Modernisation means three things: machines, markets, and trust
First, mechanisation as a special lever. Mechanisation will not replace labour; it will replace hardship. Harvesting and seed collection are among the most physically demanding tasks in Indian agriculture. Our 5-year plan commits to field-validated harvesting solutions, delivered through Custom Hiring Centres, with trained operators, technicians, and service entrepreneurs-creating safer jobs for youth and women. Second, markets that reward quality, not just volume. We will strengthen grading, moisture discipline, and hygienic storage so that farmers are not forced to sell in a narrow harvest window. When storage improves, the farmer gains bargaining power; when quality improves, Bihar earns a premium.
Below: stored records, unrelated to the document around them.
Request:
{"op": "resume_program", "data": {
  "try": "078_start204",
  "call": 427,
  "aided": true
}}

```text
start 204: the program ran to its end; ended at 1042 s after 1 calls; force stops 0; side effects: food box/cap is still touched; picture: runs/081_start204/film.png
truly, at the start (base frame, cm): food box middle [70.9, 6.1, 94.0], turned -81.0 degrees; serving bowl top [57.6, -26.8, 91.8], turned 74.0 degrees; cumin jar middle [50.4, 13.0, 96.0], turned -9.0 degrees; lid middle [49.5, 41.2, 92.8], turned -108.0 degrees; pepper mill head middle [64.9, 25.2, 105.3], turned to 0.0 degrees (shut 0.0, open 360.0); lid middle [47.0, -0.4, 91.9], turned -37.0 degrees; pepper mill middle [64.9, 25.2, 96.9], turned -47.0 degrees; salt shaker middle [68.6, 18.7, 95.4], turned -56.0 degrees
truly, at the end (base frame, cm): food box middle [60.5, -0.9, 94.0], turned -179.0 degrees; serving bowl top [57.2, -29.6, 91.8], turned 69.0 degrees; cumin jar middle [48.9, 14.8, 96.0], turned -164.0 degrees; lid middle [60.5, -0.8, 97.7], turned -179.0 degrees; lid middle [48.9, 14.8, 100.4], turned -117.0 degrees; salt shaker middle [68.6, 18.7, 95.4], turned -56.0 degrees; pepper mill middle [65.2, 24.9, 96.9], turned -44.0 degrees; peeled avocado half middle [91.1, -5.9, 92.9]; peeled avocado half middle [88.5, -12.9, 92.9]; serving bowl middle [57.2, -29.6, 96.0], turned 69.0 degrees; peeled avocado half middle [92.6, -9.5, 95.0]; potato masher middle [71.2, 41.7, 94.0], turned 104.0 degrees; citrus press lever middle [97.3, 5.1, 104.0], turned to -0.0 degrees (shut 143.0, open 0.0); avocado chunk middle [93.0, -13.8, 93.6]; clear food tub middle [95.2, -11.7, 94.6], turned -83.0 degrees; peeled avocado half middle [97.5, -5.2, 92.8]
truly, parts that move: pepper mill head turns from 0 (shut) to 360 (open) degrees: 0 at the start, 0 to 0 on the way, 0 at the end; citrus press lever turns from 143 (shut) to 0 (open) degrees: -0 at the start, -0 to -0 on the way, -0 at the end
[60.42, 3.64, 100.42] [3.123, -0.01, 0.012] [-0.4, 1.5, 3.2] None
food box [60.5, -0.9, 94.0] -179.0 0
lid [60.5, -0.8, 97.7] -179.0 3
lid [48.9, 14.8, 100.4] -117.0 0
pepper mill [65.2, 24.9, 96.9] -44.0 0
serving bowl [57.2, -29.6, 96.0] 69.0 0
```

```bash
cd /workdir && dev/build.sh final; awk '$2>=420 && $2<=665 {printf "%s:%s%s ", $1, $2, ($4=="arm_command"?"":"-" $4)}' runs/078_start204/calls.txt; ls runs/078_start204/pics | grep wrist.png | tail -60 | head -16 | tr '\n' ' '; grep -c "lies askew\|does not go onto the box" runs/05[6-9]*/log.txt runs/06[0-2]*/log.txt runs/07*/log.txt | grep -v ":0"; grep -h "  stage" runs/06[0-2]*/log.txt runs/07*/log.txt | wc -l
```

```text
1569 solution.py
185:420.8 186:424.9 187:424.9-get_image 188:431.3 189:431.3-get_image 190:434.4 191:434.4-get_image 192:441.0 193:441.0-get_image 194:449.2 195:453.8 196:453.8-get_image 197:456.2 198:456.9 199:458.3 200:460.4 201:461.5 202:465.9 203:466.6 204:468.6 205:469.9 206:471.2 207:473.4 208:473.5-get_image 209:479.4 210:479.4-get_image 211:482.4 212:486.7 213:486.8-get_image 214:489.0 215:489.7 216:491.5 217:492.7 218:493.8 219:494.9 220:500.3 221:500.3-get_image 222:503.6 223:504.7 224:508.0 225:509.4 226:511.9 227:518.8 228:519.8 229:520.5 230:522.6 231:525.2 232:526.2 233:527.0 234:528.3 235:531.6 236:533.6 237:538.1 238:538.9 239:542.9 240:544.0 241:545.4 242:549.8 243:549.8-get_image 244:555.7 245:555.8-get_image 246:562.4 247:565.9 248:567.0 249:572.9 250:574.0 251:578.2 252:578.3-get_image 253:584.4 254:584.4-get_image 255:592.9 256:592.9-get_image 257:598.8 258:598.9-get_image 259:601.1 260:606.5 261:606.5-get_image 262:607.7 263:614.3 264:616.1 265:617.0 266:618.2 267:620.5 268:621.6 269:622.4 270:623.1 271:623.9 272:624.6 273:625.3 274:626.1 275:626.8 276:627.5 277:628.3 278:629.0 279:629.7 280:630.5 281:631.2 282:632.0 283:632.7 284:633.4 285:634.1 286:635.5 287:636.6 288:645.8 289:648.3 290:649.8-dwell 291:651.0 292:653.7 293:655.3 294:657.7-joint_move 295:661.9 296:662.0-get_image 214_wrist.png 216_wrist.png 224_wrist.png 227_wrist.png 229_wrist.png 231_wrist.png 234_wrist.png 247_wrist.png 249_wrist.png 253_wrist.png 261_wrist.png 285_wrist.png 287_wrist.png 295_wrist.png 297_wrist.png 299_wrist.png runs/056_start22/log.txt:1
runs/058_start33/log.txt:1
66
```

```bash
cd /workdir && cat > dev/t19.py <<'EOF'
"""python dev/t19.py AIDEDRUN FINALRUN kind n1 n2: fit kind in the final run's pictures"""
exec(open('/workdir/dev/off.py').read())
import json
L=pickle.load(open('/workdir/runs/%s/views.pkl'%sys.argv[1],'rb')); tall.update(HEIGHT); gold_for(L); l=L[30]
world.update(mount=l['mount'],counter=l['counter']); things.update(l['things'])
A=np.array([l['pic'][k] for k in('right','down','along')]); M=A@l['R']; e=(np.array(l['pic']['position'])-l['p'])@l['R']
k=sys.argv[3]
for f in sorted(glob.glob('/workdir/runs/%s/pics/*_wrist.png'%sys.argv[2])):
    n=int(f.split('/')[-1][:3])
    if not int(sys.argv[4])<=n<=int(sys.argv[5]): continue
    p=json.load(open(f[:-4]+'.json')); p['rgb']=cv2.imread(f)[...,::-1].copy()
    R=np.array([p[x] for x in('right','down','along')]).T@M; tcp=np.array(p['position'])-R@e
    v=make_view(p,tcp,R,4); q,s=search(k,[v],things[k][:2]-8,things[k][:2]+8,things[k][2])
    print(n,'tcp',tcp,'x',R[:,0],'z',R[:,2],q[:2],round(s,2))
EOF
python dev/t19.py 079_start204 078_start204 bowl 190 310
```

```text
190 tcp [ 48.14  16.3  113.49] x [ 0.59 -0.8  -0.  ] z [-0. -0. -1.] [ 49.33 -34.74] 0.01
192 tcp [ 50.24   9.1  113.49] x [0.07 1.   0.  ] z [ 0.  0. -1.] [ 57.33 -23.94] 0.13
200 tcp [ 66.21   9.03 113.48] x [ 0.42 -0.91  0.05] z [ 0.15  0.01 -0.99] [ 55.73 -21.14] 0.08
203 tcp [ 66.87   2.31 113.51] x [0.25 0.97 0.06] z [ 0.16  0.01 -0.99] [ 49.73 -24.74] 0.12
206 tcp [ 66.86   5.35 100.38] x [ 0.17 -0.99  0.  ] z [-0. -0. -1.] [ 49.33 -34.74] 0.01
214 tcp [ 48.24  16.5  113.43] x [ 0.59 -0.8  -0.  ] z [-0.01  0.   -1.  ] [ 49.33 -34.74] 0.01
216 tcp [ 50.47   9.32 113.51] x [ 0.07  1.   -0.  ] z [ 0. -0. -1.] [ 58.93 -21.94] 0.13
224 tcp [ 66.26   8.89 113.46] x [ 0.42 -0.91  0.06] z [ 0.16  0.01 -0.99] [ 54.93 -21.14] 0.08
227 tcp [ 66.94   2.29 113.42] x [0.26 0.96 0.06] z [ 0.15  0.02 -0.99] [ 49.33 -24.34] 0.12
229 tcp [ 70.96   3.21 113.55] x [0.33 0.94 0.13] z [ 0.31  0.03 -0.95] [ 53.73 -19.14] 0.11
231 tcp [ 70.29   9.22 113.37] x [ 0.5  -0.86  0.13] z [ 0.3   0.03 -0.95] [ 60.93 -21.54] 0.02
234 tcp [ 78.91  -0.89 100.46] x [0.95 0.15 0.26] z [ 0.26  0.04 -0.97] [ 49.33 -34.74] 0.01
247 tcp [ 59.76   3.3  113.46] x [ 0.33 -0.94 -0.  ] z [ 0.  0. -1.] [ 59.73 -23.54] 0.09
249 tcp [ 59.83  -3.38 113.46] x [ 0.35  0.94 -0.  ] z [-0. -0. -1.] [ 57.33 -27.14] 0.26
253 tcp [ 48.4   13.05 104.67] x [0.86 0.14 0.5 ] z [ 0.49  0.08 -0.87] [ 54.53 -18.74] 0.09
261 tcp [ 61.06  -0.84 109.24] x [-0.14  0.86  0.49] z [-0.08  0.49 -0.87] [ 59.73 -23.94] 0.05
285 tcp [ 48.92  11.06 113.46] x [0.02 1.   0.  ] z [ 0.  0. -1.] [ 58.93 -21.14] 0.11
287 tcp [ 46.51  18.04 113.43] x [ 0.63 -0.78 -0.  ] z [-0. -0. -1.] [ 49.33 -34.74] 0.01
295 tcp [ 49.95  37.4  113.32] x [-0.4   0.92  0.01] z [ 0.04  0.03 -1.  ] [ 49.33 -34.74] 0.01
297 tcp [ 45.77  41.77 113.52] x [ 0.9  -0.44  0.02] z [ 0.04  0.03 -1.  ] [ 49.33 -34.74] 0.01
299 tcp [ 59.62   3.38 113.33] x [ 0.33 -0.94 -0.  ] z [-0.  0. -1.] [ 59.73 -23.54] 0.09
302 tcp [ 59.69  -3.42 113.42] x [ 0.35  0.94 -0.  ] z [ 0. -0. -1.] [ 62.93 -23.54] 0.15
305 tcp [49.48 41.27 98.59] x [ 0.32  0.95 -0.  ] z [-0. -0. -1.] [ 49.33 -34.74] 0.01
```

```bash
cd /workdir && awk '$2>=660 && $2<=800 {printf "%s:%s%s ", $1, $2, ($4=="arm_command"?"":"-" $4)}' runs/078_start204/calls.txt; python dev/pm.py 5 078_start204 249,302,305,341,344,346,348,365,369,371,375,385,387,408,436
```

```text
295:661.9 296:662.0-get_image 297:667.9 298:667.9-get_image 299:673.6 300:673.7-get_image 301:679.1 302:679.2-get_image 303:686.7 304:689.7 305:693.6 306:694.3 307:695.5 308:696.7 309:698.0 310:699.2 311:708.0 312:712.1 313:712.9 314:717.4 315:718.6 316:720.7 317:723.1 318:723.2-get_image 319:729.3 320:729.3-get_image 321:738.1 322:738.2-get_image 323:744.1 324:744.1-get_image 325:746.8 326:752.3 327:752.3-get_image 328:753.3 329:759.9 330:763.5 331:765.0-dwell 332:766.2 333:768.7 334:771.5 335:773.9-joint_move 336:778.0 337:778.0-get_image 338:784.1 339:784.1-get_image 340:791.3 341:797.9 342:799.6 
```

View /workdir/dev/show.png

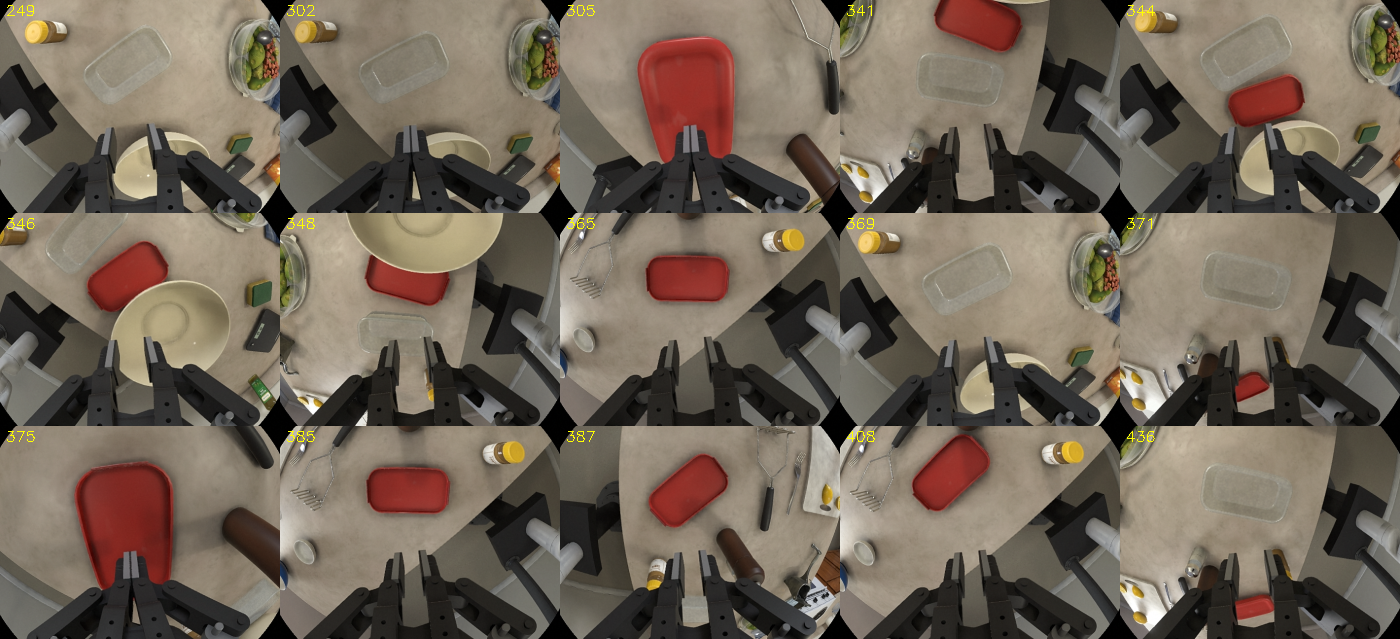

Third, trust at global standards. Global buyers do not buy intentions-they buy compliance. We will expand lab access, residue and moisture testing, lot-wise traceability, and retail-ready packaging. The National Makhana Board-launched by the Government of India-will act as mission control, aligning research, standards, and market promotion; and APEDA’s Patna office brings export facilitation close to the clusters.
Innovation: Turning a traditional crop into a future-ready industry
Modernisation is not only about machines; it is also about ideas. We will back innovation across the chain: improved varieties and seed systems; safer, energy-efficient popping and processing; new ready-to-eat and ready-to-cook products; sustainable packaging; and circular use of by-products.
The goal is to move from selling ‘loose makhana’ to selling ‘Bihar-branded makhana’-a product with provenance, performance, and pride.
Women forward by design, not as an afterthought
Makhana’s next growth phase must be inclusive. Mechanisation reduces hazardous manual drudgery; storage and processing create year-round work; and compliance jobs-grading, lab handling, documentation, packaging, and e-commerce-are sectors where women’s SHGs can lead. Our approach is to formalise these roles with training, certification, and credit-so that women are not ‘helpers’ in the value chain, but owners of enterprises within it. “If Bihar wants a stronger makhana economy, it must build a stronger place for women in it.”
Why the world’s turbulence can become Bihar’s opportunity
Geopolitical uncertainty is reshaping food supply chains. Retailers want diversified sourcing, shorter lead-time risk, and credible compliance. India’s trade engagement is also opening new doors. India and the EU have concluded negotiations for a Free Trade Agreement, with implementation steps ahead; India and the UK have signed a trade agreement with implementation expected soon. With the US too, trade talks for an interim package have been in motion to reduce friction and stabilise market access. These pathways can expand demand for compliant, packaged, branded agri-products-and makhana, with its health profile, is well positioned to ride that wave.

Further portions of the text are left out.